A recent story from the Canadian Press talks about the international STREAM study (Strategic Reperfusion Early After Myocardial Infarction).
“It’s widely recognized that the faster you treat a heart attack, the better the outcomes,” says Dr. Warren Cantor, a cardiologist at Southlake. “You can preserve heart muscle and increase a patient’s chance of survival by opening the artery quicker.”
“Furthermore, we now realize you can save approximately one hour if you diagnose the heart attack in the ambulance as opposed to in an emergency department.”
I certainly can’t disagree with that.
So far, more than 400 patients worldwide have been included in the STREAM protocol, which compares two treatment strategies.

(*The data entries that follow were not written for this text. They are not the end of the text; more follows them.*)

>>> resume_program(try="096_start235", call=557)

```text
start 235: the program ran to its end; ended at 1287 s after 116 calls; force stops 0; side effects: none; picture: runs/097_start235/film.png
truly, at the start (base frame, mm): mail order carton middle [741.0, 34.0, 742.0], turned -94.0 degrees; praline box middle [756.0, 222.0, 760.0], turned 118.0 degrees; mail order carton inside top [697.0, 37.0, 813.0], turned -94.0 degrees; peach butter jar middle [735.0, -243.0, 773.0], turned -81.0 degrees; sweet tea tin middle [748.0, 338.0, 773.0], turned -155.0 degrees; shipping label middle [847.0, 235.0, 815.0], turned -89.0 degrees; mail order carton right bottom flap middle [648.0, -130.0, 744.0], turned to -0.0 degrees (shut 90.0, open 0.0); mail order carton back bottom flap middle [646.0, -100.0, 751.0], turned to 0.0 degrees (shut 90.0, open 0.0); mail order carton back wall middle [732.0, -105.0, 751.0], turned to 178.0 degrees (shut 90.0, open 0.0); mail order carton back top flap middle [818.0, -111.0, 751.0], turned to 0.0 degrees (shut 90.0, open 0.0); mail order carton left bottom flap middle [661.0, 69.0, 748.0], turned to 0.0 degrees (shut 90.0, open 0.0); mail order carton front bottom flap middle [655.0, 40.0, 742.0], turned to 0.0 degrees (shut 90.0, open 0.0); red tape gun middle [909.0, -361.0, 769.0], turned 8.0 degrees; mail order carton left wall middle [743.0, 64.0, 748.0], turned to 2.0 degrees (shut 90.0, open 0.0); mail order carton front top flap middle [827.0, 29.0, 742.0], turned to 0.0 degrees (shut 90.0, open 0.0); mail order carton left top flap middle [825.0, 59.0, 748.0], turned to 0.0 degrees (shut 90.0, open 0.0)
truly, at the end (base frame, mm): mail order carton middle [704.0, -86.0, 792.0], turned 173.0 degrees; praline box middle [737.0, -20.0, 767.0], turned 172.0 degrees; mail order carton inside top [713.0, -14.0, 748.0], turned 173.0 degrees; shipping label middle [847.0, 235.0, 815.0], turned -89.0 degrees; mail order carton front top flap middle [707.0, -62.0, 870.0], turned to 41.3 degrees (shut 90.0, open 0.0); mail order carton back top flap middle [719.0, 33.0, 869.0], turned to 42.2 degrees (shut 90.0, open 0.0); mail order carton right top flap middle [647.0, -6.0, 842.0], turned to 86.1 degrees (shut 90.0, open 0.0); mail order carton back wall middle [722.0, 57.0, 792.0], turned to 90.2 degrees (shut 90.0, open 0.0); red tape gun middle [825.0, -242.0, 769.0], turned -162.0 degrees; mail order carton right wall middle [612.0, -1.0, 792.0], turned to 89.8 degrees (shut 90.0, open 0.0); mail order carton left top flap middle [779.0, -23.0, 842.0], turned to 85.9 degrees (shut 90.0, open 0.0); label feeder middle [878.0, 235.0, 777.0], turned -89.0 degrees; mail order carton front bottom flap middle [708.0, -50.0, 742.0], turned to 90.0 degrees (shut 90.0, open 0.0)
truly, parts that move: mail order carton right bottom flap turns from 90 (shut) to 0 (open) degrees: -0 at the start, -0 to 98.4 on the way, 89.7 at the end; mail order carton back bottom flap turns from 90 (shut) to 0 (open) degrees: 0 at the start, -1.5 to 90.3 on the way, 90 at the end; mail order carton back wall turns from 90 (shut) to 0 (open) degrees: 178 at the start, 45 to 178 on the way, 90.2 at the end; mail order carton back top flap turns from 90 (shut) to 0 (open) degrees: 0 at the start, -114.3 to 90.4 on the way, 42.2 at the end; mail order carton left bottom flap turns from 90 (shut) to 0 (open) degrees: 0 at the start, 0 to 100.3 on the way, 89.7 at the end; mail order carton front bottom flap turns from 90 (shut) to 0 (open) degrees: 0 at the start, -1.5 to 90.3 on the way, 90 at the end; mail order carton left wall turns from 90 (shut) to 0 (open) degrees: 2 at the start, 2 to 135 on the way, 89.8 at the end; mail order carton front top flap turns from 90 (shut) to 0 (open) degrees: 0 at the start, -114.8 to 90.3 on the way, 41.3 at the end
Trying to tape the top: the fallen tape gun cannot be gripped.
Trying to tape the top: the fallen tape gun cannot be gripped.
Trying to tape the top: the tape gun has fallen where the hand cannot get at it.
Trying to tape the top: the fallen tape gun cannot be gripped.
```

The first involves giving a clot-busting medication in the ambulance, followed by artery-opening balloon angioplasty within 24 hours, while the second has a patient undergoing angioplasty within three hours, without a prior clot-dissolving drug.
This study will not resolve the question as to whether or not primary PCI with prolonged transfer times is superior to fibrinolytic therapy followed immediately by PCI.
Now the really interesting quote.
“So what we’re looking at is whether patients may benefit by getting the clot-busting medication in the ambulance,” explains Cantor. “And in order to do that, you can’t rely on a paramedic interpreting the ECG. A physician really has to confirm the heart attack.”
The obvious question is, why can’t you rely on a paramedic interpreting the ECG?
9 Comments
I've found the more you say something, the more you believe it is true.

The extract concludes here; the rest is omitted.